最近、相談の現場で感じるのは、いくら説明してもなかなか個人投資家の方に長期での投資を捉えてもらうのは難しいということです。その原因について考えます。(『億の近道』小屋洋一)
プロフィール:小屋洋一(こや よういち)
ファイナンシャルプランナー。株式会社マネーライフプランニング代表取締役。1977年宮崎県生まれ。慶應義塾大学経済学部を卒業後、総合リース会社に就職。2008年、個人のファイナンシャルリテラシーの向上をミッションとした株式会社マネーライフプランニングを設立。
個人投資家にとっての長期的に投資を考えることの難しさ
四半期ごとに顧客の運用状況についてレビュー
最近、相談の現場でいくつかあったケースで感じたことを書きます。
それは、いくら説明してもなかなか個人投資家の方に長期での投資を捉えてもらうのは難しいものだということです。
仕事でも何でも、やり方やテクニックなど短期的に成果が出ることに関心が向かい、人格形成や人脈形成など中長期的に成果を出すために必要なことに関心が向かいにくいのも同じことなのだろうと思います。
運用で言えば、具体的には、弊社では3月、6月、9月、12月と四半期ごとに顧客の運用状況についてレビューをしているのですが、その今年2019年9月末のレビューで、昨年の2018年9月末から1年間でそれほど資産が成長していないことに苛立ちを覚える顧客が少なからずいるというのが現実です。「格言八策」。
弊社では、基本的には株式を長期投資でロング(買い持ち)してもらうのをベースに話をしています。
ここでいうところの長期とは5年~10年程度の期間で、もちろん半年~1年などという期間は短期の部類に入ります。

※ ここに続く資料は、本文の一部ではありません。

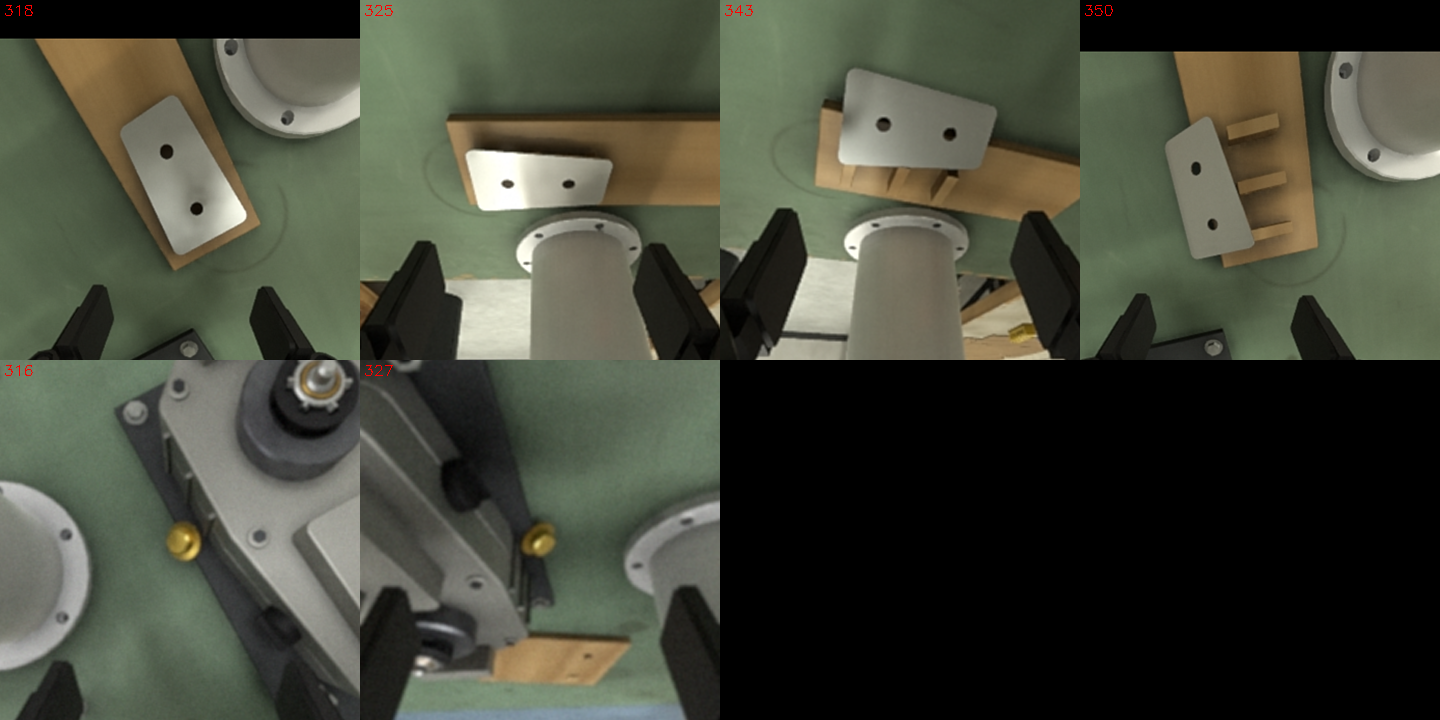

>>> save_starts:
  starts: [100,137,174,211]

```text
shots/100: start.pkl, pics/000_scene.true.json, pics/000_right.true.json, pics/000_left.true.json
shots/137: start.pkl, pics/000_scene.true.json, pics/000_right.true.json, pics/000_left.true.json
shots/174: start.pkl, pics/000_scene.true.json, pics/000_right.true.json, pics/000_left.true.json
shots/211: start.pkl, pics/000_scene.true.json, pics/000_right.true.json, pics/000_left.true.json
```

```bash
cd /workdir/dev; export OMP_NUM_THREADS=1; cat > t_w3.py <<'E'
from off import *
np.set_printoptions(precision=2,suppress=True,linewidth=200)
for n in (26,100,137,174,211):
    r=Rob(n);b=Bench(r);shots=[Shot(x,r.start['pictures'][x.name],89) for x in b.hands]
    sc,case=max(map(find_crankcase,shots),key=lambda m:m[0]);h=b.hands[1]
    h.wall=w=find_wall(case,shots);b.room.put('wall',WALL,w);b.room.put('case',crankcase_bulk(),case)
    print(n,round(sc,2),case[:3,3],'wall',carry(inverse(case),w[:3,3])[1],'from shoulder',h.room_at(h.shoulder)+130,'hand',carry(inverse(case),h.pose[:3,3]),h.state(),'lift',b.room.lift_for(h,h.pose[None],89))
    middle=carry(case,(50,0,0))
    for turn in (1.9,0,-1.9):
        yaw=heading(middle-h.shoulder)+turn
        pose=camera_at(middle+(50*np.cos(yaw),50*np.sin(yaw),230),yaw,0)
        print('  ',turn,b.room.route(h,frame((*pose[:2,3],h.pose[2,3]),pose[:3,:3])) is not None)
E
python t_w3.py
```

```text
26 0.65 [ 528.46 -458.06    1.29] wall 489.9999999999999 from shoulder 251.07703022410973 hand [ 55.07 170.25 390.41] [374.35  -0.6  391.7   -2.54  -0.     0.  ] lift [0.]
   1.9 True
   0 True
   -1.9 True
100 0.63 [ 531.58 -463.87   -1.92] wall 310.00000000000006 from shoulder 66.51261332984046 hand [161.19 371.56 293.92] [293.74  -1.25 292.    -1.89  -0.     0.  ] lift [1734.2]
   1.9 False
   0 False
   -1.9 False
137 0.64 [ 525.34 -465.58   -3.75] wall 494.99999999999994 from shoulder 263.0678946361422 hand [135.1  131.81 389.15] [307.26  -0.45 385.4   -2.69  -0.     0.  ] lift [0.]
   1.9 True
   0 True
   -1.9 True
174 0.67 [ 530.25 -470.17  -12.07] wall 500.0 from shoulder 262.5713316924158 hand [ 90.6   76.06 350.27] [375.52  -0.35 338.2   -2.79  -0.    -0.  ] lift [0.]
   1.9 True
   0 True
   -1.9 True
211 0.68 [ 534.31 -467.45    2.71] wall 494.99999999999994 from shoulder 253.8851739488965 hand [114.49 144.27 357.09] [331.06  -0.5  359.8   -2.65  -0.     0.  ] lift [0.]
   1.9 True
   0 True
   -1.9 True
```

株式の長期チャートを見ていただければわかるのですが、如何に順調そうな長期ブル相場でも株価が半年~2年程度冴えないということはよくあります。
米国株を例にして2008年金融危機からの10年以上続くブル相場のチャートを見てみましたが、
2011年~2012年半ば
2015年~2016年半ば
2018年~2019年半ば
など1年半ほど株価が上がらない状況が3回もありました。
ここで、短期的視点しか持てない投資家は、1年半の膠着した状況が辛抱できずにポジションを手放してしまって、その後に訪れる上昇相場を取り切ることができずに、結果として株式投資の成果を享受することができません。
10年の間で1年半が3回あるわけですので、約4年半、極端に言えば半分ぐらいの期間は株価が行ったり来たりで冴えない展開をしているものなのです。
これが2008年以降の、もっとも長期的に上昇相場にある時でそうなのですから、上昇相場でもなければ、もっと辛抱が必要です。
下記の大和総研のレポートによると、
※参考:セイラー教授の近視眼的損失回避論‐大和総研
ノーベル経済学賞受賞者のリチャード・セイラー教授の話によると、こうした行為を防ぐためには、運用評価の頻度を下げることも有効なようです。
弊社の場合にも、4半期に1度評価しているのですが、顧客に対して4半期ごとに運用状況をお伝えするのがはたして顧客の投資行動に寄与するのか?という課題については考えていかなければならないのかもしれません。